Dear Church Family,
When I saw the news again yesterday, I just had no words. Another shooting, less than a week after last week’s horrific one. But it is my calling and responsibility to “have words” even at times like these… and words more than “no, no, no.”
We have spent a year getting used to one kind of senseless loss of life, and now we are confronted with another kind. Strange how it takes different kinds of resilience to cope with each; we perhaps got used to thousands of daily deaths from covid, and we numbed out so that today’s death toll, in the hundreds, — while truly terrible — seems like great news. But the twisted and hateful targeting of eight innocent people last week, and the random deaths of ten innocent people this week, throws us back on our knees in agony and exhaustion.
Much like the shootings, covid has been both random and racist in its death toll. Covid, like gun violence, could strike anyone anywhere; but it is most likely to strike where poverty, racism, discrimination and desperation have already struck. Though the kind of “mass shooting” events that catch media attention have taken about a one-year break, gun violence did not take a break, and murder rates were extremely high throughout 2020. People like the spa workers in Atlanta and the grocery store employees in Boulder regularly experience other kinds of abusive or uncaring behavior from members of the public who take them for granted, harass them sexually, or refuse to wear masks. Sadly, we grow accustomed to these everyday abuses and everyday death tolls.

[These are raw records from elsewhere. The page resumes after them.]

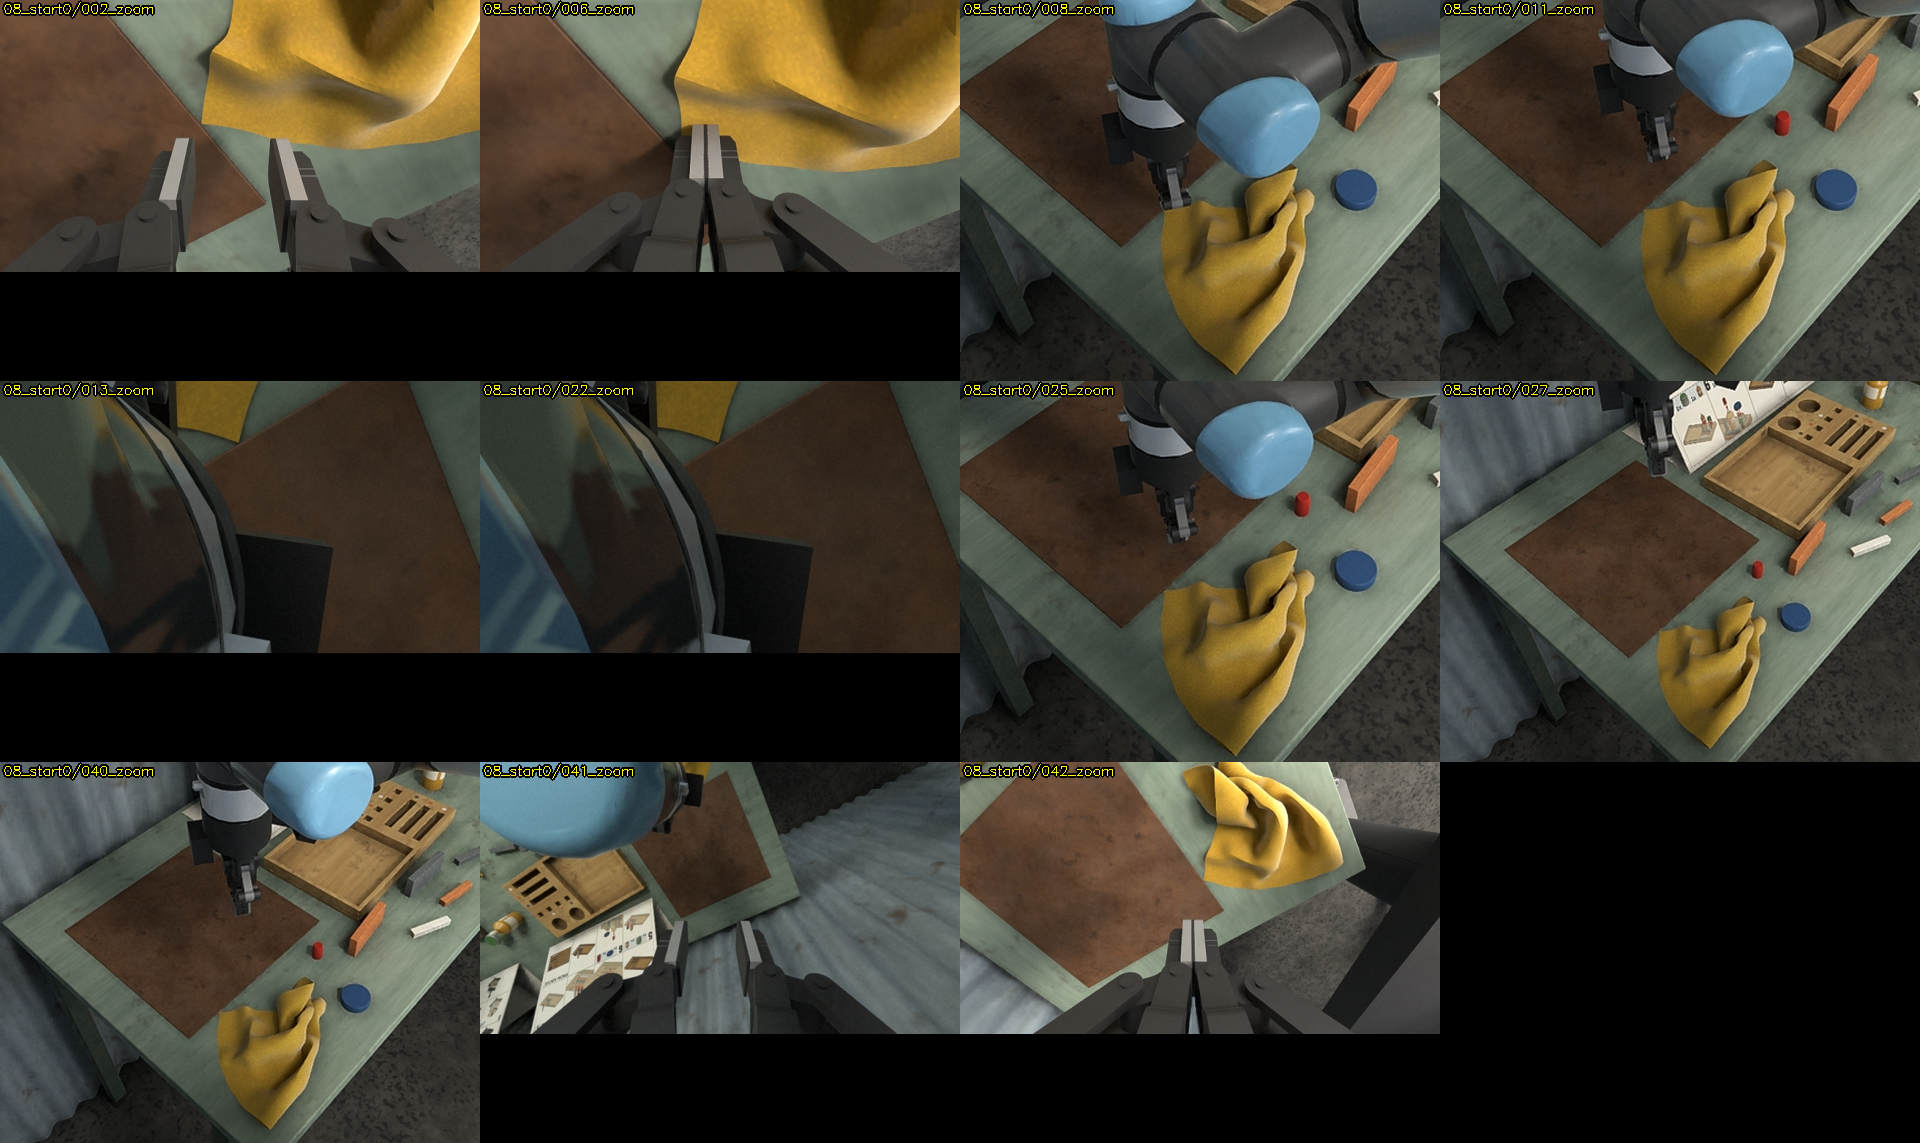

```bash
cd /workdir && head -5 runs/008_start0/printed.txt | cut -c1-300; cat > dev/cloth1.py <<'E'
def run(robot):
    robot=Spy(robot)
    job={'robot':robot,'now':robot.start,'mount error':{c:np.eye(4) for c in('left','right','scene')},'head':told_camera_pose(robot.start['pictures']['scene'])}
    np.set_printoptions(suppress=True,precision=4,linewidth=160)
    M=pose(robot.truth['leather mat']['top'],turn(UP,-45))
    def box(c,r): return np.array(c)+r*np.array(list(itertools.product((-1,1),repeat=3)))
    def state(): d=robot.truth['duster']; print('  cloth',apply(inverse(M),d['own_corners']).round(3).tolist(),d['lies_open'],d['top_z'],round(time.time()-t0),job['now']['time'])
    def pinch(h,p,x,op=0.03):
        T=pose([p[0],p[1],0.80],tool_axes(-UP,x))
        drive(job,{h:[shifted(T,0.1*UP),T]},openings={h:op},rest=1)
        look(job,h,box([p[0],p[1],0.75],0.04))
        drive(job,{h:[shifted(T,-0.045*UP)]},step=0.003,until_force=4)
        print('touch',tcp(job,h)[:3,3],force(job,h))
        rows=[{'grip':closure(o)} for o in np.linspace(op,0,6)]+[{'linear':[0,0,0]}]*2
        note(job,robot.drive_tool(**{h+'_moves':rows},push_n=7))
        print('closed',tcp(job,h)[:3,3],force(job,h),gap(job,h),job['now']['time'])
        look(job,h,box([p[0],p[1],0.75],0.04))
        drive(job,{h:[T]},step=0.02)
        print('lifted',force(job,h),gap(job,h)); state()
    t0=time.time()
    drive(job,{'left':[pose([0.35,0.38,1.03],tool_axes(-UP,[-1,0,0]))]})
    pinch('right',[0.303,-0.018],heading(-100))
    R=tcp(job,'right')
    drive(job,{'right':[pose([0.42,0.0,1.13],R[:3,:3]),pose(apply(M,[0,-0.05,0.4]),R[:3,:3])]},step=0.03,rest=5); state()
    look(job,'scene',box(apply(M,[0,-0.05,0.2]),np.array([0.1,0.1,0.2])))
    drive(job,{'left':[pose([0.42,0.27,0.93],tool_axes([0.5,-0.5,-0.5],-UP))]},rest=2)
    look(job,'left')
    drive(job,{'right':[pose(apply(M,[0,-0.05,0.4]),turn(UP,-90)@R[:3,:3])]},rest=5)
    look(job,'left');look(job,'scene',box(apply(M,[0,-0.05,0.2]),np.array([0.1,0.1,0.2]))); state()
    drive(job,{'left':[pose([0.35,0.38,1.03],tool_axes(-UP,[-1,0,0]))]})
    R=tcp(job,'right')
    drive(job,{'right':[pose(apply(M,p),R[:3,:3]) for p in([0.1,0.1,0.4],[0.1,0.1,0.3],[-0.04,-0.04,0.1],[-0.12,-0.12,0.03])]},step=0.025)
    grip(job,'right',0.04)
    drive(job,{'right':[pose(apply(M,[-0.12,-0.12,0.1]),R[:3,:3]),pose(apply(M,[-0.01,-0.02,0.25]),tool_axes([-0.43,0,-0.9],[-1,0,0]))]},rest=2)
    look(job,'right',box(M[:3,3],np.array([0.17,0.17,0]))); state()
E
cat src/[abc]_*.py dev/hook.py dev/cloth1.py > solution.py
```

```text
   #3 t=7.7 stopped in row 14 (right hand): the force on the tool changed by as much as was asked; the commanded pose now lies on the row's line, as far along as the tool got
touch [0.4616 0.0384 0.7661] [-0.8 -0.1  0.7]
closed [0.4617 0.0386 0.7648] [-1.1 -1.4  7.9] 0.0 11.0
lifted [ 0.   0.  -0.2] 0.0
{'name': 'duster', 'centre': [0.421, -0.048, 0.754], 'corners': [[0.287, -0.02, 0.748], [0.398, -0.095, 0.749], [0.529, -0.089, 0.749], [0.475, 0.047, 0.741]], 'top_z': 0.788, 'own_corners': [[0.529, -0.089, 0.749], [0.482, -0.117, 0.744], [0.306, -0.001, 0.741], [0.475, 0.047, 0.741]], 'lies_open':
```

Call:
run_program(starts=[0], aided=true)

A song I learned from the Poor People’s Campaign comes to mind today. “Somebody’s hurting my sister, and it’s gone on far too long; and we won’t be silent any more.” Gun violence has gone on far too long. Anti-Asian racism has gone on far, far too long. The degradation of poverty has gone on far too long. And this unbelievable pandemic has gone on so much longer than it ever should have. We rush to pay attention and to care when something big hits the news; but may God grant us the stamina and attention to still care when it is not “newsworthy.” May we have energy and compassion to spare for our Asian and Pacific Islander sisters who fear ordinary danger when they walk down the street; for the grocery store employees confronting customers who refuse to mask up; for the spa workers who suffer sexual abuse; for the many people grieving someone lost to gun violence; and for the hundreds of families grieving a loved one lost to covid each and every day. God mourns all of these. May we have the courage to stand up and say “it’s gone on far too long” to all these evils and dangers, not just when they hit the news with a big splash.
The Bible teaches us to dream of a kingdom where all are well, where healing flows freely, where the poor are lifted up and where the power of love rules. May we settle for nothing less.